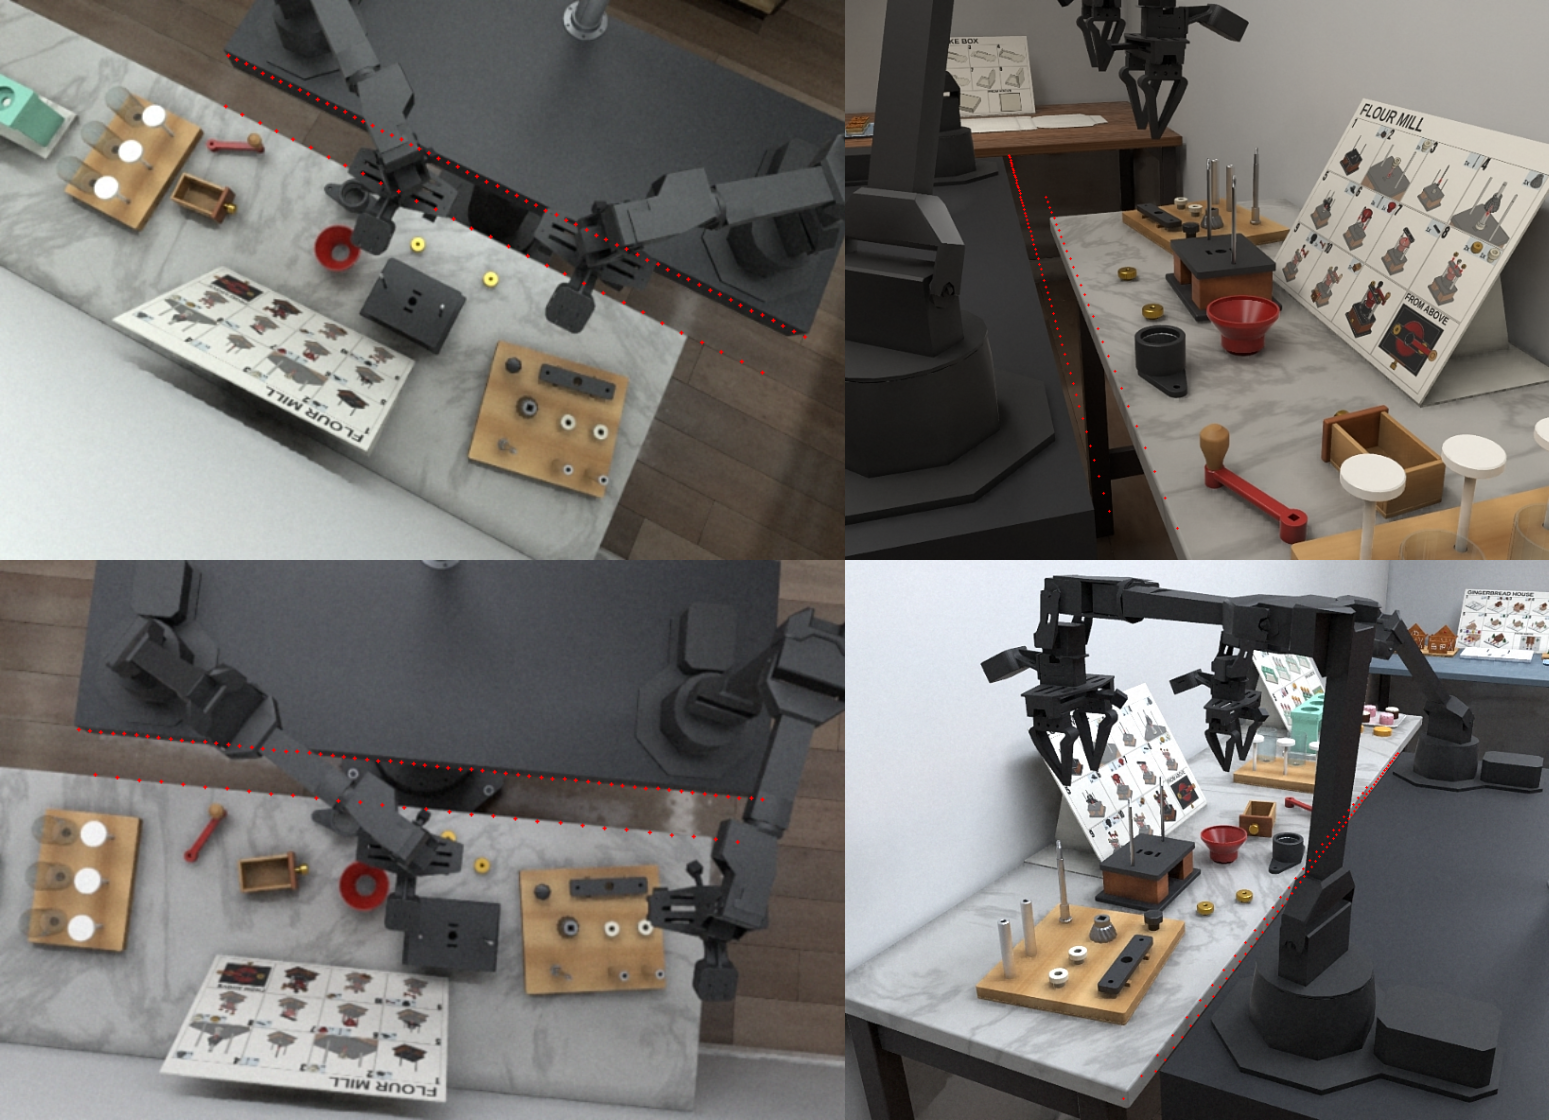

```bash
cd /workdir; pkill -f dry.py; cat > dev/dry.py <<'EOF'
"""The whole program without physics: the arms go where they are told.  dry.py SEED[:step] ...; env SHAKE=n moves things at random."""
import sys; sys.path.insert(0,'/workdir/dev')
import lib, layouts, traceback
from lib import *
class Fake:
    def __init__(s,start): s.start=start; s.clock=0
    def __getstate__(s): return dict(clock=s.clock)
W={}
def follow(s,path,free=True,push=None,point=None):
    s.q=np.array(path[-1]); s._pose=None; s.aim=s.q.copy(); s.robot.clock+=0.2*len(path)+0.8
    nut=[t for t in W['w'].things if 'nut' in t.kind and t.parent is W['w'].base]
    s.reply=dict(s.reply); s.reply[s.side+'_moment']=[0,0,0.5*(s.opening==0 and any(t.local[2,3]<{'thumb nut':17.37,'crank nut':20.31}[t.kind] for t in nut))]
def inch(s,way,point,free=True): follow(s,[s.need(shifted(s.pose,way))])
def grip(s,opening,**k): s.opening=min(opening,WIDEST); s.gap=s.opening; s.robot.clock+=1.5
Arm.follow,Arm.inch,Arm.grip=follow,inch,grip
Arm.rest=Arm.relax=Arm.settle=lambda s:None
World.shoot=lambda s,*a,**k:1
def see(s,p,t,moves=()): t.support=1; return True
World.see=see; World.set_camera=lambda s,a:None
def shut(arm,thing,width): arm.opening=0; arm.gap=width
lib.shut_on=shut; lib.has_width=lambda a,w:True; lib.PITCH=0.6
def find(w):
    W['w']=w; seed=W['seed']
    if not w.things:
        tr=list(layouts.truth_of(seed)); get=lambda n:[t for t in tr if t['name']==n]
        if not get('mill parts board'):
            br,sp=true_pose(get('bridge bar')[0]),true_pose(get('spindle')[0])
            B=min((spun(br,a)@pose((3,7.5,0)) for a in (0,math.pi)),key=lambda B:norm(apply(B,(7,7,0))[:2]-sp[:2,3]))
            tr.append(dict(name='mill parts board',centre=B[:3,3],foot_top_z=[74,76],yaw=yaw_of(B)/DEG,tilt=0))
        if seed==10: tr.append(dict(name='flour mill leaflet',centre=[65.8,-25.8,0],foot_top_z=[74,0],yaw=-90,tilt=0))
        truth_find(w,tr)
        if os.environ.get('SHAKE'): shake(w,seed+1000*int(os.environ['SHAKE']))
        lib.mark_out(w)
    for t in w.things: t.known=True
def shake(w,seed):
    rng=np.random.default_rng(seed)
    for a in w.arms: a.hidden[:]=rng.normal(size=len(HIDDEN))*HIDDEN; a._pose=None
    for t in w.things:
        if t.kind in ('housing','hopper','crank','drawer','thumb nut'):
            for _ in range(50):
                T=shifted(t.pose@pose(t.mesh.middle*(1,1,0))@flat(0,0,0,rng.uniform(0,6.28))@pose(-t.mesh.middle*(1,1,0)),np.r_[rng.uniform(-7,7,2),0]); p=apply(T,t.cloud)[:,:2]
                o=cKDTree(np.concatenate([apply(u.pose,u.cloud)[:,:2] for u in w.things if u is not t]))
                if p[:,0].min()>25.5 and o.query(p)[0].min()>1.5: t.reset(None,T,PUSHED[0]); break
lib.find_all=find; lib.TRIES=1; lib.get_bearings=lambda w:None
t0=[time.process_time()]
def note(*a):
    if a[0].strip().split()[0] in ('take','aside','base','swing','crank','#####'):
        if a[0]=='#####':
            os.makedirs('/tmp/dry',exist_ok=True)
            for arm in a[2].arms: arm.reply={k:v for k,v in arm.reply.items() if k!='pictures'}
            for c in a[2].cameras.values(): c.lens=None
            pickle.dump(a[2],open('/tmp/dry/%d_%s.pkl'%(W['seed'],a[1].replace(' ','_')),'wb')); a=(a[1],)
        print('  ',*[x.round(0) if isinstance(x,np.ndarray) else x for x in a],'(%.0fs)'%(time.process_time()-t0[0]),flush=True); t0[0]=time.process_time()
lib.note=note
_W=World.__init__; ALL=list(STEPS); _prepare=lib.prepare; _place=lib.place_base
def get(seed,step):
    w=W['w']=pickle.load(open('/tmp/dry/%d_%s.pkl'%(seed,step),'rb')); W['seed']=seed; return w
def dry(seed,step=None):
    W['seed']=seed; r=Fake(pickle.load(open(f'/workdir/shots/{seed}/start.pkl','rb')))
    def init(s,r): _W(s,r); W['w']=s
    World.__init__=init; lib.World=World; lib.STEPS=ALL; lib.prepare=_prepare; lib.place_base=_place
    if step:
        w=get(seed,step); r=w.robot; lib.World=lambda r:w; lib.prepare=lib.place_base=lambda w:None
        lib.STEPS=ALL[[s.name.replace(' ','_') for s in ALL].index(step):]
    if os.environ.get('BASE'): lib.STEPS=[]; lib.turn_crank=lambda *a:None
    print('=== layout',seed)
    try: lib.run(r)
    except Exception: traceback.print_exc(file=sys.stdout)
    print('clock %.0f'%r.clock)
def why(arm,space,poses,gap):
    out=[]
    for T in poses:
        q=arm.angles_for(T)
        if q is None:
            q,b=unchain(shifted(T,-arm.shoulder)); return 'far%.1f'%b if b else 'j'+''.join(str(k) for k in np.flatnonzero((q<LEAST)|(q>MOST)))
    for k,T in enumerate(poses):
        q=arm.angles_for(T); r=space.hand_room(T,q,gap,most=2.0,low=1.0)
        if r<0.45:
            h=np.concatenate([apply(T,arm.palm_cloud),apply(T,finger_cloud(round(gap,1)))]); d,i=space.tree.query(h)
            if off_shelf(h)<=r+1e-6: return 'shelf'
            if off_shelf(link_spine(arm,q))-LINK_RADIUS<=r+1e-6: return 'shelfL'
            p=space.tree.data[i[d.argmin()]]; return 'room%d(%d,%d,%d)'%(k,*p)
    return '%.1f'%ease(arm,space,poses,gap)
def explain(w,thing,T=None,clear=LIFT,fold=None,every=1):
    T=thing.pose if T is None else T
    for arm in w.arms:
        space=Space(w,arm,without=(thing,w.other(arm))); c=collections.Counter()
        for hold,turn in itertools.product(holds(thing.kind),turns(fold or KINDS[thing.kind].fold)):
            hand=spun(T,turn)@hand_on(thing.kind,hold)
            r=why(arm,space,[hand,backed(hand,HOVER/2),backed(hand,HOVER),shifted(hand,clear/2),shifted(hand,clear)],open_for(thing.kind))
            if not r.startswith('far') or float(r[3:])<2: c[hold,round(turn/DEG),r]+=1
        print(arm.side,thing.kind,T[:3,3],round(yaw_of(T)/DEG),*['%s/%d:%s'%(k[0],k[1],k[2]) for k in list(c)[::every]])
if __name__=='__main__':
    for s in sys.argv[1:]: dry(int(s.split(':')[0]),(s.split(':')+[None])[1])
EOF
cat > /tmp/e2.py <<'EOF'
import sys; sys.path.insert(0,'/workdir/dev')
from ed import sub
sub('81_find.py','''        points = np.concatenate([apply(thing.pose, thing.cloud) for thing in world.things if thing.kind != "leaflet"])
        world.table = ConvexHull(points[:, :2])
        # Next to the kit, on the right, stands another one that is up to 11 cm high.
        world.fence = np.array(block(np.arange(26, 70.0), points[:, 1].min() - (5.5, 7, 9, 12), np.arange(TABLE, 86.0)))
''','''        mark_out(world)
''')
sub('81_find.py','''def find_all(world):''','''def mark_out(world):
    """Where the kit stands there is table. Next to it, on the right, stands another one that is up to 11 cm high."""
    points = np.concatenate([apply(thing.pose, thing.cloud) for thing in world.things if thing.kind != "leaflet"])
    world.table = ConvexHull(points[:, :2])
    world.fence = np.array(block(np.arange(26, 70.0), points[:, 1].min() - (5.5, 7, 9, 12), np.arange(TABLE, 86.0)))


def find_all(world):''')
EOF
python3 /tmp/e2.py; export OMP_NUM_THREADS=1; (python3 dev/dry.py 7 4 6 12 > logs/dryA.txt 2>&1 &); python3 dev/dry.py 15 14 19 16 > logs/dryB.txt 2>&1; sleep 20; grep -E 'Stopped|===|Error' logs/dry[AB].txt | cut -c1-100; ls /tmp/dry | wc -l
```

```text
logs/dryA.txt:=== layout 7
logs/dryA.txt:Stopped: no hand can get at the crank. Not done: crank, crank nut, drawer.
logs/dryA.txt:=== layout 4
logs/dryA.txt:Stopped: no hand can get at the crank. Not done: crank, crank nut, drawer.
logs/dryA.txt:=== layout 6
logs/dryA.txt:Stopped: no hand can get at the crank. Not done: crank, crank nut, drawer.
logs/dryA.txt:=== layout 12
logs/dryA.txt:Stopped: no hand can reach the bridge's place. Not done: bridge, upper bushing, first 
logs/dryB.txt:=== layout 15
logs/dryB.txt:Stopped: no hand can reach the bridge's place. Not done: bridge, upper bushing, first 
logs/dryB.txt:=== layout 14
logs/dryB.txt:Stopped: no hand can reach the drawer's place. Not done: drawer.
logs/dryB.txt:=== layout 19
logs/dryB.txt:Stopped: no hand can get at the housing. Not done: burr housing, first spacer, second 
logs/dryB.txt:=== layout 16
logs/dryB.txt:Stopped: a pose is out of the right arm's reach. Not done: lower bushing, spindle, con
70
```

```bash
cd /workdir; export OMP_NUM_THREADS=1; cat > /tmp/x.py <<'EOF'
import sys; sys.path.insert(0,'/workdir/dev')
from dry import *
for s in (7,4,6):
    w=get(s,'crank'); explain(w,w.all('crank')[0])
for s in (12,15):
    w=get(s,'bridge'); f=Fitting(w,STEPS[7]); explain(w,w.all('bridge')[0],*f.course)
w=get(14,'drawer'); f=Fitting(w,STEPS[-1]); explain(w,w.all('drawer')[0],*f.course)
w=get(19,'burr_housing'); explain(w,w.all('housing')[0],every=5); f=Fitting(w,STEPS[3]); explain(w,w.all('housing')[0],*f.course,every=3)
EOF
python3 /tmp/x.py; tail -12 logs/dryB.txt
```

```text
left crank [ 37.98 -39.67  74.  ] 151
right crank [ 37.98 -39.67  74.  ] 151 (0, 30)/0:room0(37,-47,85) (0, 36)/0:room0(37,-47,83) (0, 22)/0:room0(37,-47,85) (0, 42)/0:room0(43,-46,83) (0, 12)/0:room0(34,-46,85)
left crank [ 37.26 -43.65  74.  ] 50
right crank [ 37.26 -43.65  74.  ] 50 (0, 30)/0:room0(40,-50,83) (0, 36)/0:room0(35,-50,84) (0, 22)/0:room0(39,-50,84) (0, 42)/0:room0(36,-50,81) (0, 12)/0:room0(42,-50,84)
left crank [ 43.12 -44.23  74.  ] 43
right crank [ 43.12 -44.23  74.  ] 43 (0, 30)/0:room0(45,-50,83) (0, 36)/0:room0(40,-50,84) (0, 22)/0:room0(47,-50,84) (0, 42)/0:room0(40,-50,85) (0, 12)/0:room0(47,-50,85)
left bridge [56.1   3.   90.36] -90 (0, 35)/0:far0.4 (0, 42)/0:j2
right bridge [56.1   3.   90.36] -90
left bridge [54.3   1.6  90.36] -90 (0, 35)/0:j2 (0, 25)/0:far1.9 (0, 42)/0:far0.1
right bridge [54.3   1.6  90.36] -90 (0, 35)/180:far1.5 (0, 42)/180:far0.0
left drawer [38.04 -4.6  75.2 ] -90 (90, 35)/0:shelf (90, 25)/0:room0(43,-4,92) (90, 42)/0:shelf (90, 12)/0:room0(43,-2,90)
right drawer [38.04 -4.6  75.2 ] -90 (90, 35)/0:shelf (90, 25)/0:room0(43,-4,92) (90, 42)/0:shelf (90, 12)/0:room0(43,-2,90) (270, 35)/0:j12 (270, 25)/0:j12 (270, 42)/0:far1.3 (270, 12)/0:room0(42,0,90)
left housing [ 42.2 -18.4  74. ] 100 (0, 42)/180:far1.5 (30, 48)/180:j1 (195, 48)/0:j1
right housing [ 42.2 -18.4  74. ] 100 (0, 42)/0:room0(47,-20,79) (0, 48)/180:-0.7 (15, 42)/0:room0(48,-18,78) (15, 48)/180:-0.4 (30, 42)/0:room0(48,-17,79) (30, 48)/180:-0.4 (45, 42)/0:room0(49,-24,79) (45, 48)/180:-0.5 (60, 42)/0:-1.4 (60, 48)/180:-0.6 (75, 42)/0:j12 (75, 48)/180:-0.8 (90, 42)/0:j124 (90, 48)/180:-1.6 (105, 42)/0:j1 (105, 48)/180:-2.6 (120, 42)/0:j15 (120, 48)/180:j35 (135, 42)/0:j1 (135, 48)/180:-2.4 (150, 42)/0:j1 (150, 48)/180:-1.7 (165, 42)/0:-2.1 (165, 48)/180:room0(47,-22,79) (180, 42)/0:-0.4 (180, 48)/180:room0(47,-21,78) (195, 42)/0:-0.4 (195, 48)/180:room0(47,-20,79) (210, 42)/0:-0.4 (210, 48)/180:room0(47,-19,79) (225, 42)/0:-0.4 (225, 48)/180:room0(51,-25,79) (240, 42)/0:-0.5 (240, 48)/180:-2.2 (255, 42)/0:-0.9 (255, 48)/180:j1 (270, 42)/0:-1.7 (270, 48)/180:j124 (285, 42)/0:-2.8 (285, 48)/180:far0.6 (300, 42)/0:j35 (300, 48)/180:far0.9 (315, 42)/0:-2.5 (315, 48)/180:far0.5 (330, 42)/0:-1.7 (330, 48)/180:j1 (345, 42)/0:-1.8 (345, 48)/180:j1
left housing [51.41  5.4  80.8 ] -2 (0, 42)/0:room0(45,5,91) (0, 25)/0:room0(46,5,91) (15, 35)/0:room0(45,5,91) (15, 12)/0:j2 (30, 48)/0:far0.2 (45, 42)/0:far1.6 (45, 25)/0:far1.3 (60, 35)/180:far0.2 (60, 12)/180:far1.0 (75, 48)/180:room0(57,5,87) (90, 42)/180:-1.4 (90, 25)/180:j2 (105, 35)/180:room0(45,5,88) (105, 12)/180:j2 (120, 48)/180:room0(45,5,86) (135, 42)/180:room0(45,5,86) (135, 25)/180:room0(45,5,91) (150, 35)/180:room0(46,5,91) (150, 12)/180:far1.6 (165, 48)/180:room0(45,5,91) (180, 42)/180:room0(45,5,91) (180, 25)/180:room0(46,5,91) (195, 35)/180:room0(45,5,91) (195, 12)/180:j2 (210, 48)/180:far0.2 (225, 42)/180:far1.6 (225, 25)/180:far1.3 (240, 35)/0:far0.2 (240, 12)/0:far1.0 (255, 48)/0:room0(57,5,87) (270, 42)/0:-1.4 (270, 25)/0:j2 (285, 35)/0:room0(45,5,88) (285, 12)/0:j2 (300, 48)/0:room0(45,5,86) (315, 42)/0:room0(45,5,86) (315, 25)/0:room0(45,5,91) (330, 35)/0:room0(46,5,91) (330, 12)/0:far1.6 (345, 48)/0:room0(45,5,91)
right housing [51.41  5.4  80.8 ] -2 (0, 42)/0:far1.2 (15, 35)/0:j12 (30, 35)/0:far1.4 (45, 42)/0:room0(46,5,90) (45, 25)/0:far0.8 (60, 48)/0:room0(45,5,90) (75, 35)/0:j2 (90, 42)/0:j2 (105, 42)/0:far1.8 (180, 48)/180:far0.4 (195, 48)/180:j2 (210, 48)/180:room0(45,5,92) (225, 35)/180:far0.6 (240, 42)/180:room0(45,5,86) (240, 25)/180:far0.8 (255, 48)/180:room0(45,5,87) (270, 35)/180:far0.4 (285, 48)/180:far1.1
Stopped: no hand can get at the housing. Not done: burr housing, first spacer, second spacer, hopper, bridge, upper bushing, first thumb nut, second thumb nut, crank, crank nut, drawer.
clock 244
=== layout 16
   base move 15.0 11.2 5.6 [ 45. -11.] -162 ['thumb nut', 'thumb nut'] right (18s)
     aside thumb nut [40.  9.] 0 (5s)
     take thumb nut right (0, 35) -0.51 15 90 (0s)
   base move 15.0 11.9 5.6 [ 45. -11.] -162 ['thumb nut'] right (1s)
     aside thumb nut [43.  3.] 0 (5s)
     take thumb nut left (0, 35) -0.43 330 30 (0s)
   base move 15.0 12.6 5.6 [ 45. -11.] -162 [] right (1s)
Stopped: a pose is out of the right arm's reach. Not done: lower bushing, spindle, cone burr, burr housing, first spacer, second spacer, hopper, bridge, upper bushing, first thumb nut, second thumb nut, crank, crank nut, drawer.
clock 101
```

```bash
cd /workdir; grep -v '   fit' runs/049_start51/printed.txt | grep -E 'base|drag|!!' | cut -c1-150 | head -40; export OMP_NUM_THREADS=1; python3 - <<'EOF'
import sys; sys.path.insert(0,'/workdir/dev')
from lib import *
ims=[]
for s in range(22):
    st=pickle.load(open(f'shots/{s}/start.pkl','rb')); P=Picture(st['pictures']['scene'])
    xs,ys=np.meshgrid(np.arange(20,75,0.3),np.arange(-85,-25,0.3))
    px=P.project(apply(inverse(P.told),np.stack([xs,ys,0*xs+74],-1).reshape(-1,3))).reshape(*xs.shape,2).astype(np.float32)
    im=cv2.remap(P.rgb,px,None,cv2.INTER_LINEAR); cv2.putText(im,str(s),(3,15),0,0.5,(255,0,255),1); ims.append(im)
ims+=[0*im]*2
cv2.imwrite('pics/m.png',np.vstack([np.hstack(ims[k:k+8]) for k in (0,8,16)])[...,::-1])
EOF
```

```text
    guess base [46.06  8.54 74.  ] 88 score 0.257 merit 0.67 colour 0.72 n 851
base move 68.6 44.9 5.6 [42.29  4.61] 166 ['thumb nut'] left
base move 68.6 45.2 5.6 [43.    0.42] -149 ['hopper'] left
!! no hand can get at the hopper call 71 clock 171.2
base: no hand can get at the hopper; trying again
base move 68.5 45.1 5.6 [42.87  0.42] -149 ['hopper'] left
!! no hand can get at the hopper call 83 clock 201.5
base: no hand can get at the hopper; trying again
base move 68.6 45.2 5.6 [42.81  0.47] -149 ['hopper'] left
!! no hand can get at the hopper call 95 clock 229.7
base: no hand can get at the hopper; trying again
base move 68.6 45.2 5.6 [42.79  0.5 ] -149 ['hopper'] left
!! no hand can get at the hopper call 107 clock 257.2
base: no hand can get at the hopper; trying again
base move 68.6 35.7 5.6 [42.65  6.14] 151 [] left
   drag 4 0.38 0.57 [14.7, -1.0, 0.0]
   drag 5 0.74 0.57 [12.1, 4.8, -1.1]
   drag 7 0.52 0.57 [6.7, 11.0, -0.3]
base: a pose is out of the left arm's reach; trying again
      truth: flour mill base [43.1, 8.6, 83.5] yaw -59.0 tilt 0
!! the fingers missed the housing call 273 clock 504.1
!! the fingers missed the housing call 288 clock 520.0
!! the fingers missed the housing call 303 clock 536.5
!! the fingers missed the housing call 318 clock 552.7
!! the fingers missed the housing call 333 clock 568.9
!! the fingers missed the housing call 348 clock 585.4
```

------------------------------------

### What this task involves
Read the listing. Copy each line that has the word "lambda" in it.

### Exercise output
Arm.rest=Arm.relax=Arm.settle=lambda s:None
World.shoot=lambda s,*a,**k:1
World.see=see; World.set_camera=lambda s,a:None
lib.shut_on=shut; lib.has_width=lambda a,w:True; lib.PITCH=0.6
        tr=list(layouts.truth_of(seed)); get=lambda n:[t for t in tr if t['name']==n]
            B=min((spun(br,a)@pose((3,7.5,0)) for a in (0,math.pi)),key=lambda B:norm(apply(B,(7,7,0))[:2]-sp[:2,3]))
lib.find_all=find; lib.TRIES=1; lib.get_bearings=lambda w:None
        w=get(seed,step); r=w.robot; lib.World=lambda r:w; lib.prepare=lib.place_base=lambda w:None
    if os.environ.get('BASE'): lib.STEPS=[]; lib.turn_crank=lambda *a:None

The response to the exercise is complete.